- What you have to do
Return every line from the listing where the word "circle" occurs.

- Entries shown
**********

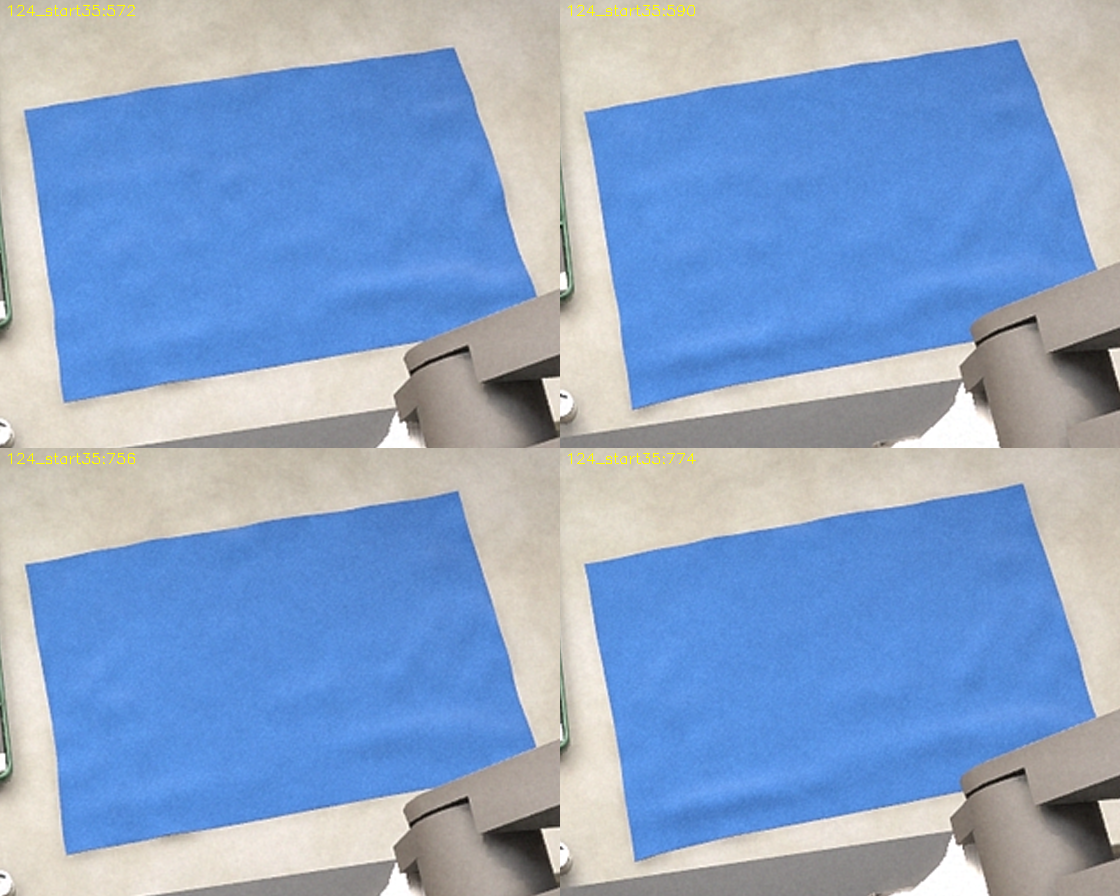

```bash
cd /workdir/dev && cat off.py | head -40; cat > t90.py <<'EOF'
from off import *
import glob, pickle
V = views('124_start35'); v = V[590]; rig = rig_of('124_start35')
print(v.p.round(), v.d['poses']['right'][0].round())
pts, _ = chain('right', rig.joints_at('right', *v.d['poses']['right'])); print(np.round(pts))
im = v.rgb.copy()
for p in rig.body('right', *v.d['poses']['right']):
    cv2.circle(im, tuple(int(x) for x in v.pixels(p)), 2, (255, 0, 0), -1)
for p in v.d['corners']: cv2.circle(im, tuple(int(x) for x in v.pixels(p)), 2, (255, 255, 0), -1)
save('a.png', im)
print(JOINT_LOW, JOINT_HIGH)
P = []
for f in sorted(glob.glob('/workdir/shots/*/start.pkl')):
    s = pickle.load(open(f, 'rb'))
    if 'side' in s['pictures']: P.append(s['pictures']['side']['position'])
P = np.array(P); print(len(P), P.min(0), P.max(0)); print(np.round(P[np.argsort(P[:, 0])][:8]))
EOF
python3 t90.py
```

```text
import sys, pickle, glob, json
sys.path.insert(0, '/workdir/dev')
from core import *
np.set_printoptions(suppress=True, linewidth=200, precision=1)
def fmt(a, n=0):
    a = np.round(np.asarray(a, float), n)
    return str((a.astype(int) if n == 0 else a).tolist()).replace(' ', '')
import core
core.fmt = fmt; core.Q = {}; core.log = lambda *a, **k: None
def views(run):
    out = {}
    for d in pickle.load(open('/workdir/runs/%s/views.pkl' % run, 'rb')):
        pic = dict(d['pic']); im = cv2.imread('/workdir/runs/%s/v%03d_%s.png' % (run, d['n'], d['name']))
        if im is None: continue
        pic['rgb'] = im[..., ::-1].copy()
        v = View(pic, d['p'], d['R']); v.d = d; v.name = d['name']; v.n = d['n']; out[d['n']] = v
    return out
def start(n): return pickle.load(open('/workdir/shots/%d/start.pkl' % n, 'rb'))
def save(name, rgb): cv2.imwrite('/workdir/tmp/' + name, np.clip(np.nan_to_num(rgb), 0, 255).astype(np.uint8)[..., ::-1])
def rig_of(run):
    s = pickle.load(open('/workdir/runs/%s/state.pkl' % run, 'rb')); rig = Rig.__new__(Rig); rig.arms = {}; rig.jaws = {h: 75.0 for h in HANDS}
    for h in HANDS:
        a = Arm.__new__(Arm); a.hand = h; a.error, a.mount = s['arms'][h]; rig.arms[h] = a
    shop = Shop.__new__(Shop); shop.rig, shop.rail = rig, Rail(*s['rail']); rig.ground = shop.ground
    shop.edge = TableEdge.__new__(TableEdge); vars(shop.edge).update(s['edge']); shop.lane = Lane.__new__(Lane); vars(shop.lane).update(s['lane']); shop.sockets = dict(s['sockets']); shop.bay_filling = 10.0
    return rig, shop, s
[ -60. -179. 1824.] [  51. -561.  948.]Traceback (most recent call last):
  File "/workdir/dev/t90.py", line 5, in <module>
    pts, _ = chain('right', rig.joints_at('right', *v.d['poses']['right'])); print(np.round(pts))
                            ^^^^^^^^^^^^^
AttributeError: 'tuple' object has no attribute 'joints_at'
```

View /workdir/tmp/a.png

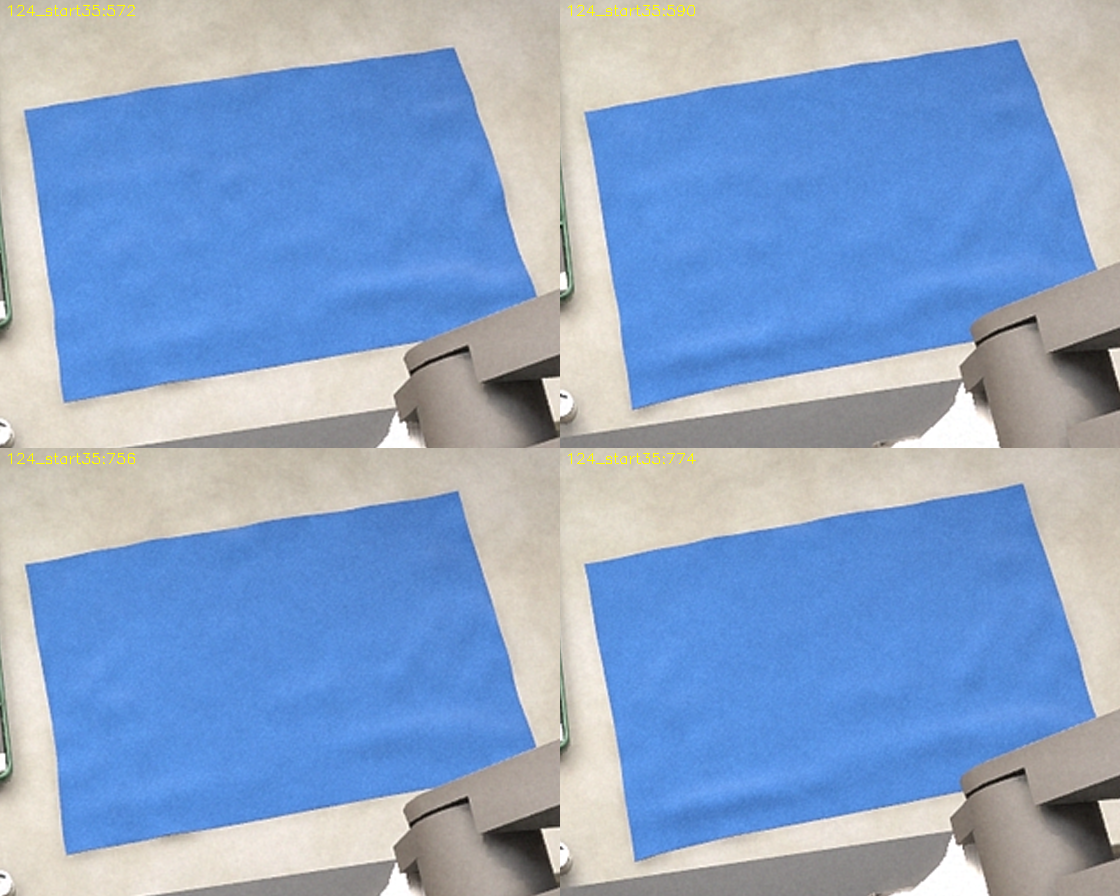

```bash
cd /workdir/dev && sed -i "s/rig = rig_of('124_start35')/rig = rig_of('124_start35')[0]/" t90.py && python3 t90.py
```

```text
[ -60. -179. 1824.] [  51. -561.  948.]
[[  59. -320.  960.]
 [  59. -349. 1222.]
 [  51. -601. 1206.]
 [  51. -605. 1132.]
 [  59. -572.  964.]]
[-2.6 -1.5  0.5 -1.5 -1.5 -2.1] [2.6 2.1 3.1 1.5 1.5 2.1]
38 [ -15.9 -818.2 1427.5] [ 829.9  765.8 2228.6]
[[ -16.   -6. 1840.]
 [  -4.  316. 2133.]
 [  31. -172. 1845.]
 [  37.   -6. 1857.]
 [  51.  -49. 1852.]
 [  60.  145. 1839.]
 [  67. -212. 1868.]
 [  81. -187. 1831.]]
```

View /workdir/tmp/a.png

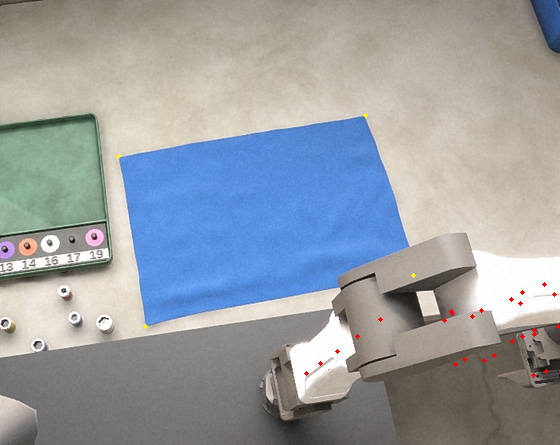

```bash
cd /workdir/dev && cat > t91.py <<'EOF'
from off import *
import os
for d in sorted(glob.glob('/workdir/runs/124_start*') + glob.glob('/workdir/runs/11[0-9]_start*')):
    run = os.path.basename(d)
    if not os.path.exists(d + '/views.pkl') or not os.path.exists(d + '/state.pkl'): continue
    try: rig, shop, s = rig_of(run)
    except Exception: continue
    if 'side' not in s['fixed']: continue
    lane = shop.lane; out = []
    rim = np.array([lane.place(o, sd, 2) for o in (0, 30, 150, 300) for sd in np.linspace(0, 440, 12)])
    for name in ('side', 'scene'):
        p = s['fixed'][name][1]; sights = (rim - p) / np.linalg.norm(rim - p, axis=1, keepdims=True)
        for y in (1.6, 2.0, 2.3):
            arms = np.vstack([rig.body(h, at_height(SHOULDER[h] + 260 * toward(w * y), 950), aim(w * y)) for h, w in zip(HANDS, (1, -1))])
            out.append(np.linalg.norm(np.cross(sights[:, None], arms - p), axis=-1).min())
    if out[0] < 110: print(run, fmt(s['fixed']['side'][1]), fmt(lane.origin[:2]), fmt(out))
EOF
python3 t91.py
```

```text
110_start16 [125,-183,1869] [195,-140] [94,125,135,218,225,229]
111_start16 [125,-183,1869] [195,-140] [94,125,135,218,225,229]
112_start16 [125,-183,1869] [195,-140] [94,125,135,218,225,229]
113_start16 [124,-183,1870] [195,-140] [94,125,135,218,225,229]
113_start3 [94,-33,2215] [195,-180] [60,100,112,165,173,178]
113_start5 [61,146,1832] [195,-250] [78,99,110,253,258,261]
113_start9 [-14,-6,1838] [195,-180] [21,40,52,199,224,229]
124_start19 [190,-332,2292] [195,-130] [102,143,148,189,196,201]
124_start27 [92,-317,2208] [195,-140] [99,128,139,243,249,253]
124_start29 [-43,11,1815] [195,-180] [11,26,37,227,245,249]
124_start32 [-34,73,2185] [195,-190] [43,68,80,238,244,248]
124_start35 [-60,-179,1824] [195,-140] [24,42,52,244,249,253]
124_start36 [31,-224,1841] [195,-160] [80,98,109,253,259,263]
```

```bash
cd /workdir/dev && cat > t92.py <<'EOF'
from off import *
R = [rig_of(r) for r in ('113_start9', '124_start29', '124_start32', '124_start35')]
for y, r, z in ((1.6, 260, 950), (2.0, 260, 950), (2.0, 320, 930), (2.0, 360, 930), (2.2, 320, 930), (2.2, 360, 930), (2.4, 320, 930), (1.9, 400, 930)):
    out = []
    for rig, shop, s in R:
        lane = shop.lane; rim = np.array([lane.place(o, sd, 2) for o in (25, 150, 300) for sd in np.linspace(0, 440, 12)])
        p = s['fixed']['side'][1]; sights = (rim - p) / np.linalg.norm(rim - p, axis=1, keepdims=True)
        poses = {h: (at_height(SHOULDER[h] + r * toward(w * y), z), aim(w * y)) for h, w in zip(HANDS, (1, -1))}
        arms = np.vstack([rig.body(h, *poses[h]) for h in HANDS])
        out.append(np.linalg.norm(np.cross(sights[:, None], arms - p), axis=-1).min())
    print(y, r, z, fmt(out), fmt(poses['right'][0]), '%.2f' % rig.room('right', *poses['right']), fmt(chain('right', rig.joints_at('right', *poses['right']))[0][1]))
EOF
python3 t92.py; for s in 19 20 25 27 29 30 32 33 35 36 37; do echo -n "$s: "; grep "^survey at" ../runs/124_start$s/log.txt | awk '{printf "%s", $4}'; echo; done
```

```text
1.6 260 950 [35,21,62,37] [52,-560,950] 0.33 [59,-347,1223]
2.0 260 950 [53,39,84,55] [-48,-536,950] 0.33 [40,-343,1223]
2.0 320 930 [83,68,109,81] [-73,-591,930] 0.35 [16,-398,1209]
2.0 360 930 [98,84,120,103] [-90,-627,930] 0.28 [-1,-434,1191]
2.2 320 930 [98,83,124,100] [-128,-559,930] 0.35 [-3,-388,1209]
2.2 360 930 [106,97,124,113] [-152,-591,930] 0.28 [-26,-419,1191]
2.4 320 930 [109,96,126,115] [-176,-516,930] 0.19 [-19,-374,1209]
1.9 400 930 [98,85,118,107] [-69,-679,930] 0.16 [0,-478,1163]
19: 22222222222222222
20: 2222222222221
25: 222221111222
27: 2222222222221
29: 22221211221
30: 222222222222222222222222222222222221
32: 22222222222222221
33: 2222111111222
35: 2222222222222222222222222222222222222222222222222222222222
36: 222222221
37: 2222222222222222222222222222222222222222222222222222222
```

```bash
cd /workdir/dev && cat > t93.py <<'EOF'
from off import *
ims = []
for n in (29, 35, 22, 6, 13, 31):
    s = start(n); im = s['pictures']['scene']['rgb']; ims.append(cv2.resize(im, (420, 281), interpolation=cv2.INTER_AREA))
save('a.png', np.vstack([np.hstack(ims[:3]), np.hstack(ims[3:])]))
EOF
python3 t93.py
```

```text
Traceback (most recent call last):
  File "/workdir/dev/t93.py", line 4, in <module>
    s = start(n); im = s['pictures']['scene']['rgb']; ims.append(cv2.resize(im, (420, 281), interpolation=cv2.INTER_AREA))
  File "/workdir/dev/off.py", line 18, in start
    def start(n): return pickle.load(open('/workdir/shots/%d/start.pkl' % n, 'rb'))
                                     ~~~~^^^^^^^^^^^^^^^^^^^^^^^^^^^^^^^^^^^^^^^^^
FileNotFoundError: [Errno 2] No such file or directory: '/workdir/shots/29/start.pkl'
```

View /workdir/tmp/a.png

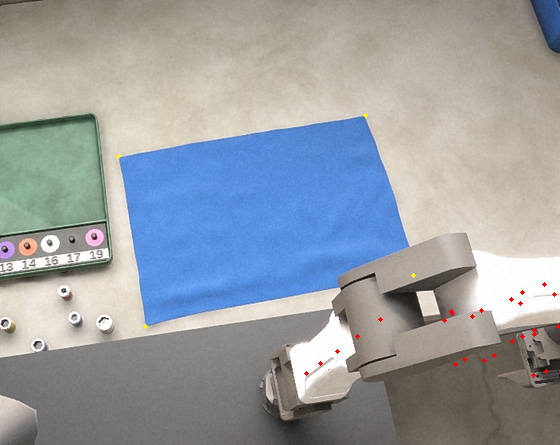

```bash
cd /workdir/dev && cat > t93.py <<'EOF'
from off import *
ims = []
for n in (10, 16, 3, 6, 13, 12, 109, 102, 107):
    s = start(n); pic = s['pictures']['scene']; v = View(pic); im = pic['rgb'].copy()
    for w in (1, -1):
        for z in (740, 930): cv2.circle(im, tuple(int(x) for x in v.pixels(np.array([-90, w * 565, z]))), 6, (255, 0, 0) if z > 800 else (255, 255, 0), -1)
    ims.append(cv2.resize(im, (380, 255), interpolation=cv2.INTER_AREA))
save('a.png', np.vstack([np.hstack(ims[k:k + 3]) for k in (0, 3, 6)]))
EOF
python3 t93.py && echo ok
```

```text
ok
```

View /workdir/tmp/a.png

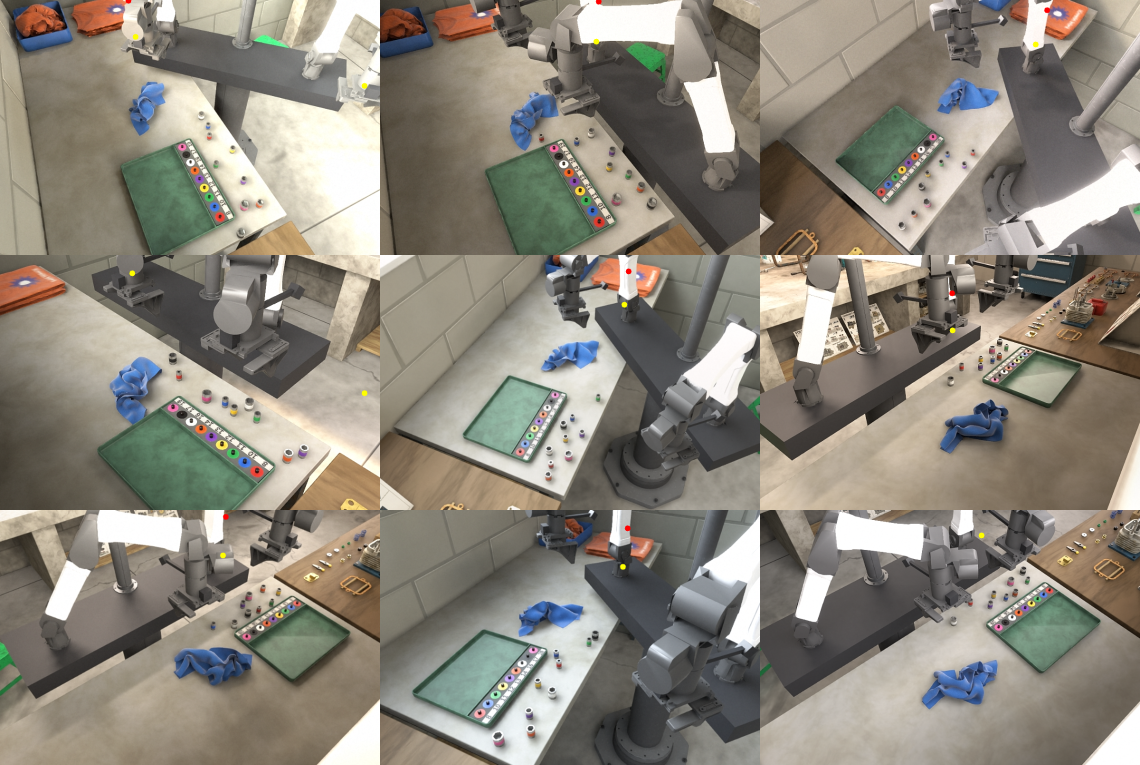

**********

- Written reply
    cv2.circle(im, tuple(int(x) for x in v.pixels(p)), 2, (255, 0, 0), -1)
for p in v.d['corners']: cv2.circle(im, tuple(int(x) for x in v.pixels(p)), 2, (255, 255, 0), -1)
        for z in (740, 930): cv2.circle(im, tuple(int(x) for x in v.pixels(np.array([-90, w * 565, z]))), 6, (255, 0, 0) if z > 800 else (255, 255, 0), -1)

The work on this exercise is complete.